The truth cannot hide...

True Lies – The Art of Collaboration


by Margaret Murphy

EVERYONE LIES has had rave reviews from book bloggers around the net. For more on the novel, and links to reviews click here. Between June and December 2013, EVERYONE LIES twice reached the top ten in Amazon Kindle. Many reviewers liked the forensic elements of the novel, and the fact that it came out of a collaboration between a writer and a forensic scientist.


Linghams 500

So, how did the writing collaboration happen? It all began in 2008. During Liverpool’s year as Capital of Culture, the city hosted the BA Science Festival. The Macaulay (now the Hutton) Institute wanted to organize a panel discussion, open to the general public, examining the science behind crime fiction. Dr (now Professor) Lorna Dawson explained that they needed three writers willing to have their work scrutinized, explained, and potentially ridiculed by a panel of six (yes, six!) scientists. Did I know anyone brave (or foolhardy) enough to take part? I persuaded Val McDermid and Peter James to face the ordeal with me. In the event, the scientists were kind to us, and we got off fairly lightly,  Murder, Mystery & Microscopes was a double sell-out, and has since become a staple of public science lectures.

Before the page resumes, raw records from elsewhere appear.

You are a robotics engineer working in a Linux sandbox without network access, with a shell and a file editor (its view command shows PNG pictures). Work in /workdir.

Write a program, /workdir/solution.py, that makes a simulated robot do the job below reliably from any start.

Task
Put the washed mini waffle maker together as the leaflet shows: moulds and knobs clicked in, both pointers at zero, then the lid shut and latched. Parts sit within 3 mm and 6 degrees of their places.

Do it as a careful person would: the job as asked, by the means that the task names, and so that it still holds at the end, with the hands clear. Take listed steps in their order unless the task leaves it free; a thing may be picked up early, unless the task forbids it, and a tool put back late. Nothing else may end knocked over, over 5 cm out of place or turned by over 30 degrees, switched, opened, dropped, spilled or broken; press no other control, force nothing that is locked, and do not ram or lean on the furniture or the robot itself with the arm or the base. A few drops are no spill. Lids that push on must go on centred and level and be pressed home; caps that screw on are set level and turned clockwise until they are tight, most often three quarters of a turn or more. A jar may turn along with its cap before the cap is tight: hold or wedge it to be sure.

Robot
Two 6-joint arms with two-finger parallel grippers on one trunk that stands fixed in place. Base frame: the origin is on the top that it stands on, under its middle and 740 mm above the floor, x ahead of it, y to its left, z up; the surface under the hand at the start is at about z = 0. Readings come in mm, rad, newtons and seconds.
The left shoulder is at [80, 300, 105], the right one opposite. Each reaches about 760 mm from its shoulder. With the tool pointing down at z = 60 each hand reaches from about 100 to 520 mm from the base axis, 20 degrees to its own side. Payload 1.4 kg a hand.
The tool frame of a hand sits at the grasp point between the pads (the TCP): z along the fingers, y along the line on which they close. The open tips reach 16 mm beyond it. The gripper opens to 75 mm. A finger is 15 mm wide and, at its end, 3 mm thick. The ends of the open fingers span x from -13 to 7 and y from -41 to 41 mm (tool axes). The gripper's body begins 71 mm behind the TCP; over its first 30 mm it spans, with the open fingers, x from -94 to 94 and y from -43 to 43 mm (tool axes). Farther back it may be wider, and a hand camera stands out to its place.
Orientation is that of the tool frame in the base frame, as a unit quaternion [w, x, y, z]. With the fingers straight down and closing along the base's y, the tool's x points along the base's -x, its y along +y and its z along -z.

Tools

Fast forward to the Harrogate Crime Writing Festival 2010, and another Murder, Mystery & Microscopes event. This time, the two novelists under the microscope were Ann Cleeves and Mark Billingham, and the forensics expert was Dave Barclay, whom I’d met during the inaugural presentation. My agent knew my science background and said she’d love to get the two of us together on a project. We met over gin & tonic and Dave and I had our first formal meeting in August 2010 to agree our respective contributions.
Dave came up with three ten-point plots and we chose one that had the potential to build into a satisfying thriller. From there, we exchanged ideas, and talked about the characters with Dave advising on scientific and procedural elements.  The writing is my job, so when we felt we had enough, I spent a couple of weeks structuring how I thought the story might work. We had the two main protagonists, forensic scientist, Professor Nick Fennimore, and DCI Kate Simms. We had also worked out the main plot – an unexplained blip in the number of overdoses among north Manchester’s heroin addicts, which Simms suspects is something far more sinister. Being science trained, I could do some forensic research myself; when a question arose that was beyond my experience, Dave would provide briefing notes or a PowerPoint presentation – or we would have a Skype conversation.’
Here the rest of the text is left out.